1. Restricted Period. Notwithstanding the provisions of Section 8.4 of the Plan, the Restricted Period shall commence upon the date of grant and shall lapse with respect to one third of the Restricted Units over each of the first three anniversaries of the date of grant. However, in the event of an involuntary termination of employment due to a sale of all or a portion of the Grantor’s Bath and Kitchen business in which Participant is employed, all restrictions on the Restricted Units shall immediately lapse as of the date of the termination of Participant’s employment.

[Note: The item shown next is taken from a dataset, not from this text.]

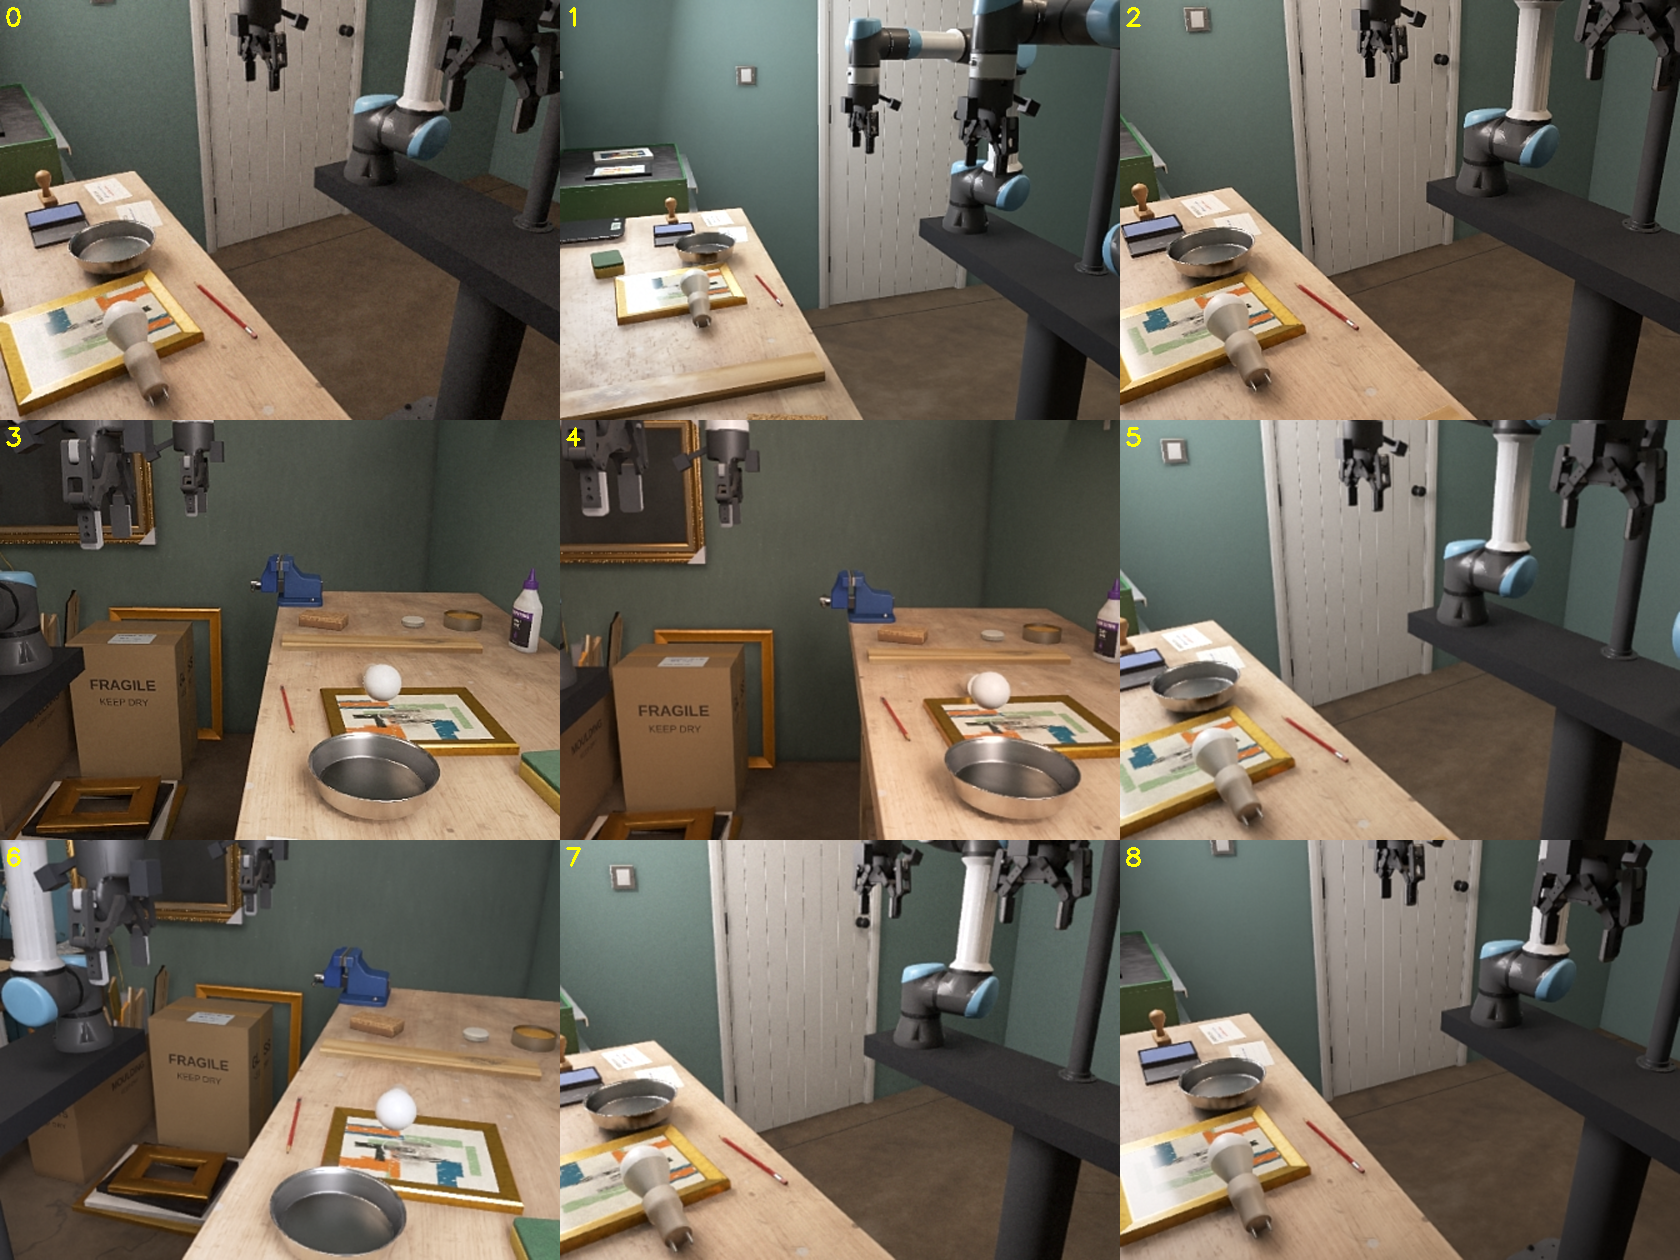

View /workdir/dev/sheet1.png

The term “lapse” shall mean, with respect to any Restricted Units, that such Units are no longer subject to forfeiture by the Participant. If the Restricted Period would lapse as to a fraction of a Restricted Unit, such Restricted Unit shall not lapse until Participant becomes entitled to the entire Restricted Unit.
2. Dividend Equivalents. Pursuant to Section 8.3 of the Plan, Participant shall be entitled to receive Dividend Equivalents on the Restricted Units, provided that, (a) Dividend Equivalents shall not accrue interest and (b) Dividend Equivalents shall be paid in cash at the time that the Restricted Period lapses with respect to the associated Restricted Units.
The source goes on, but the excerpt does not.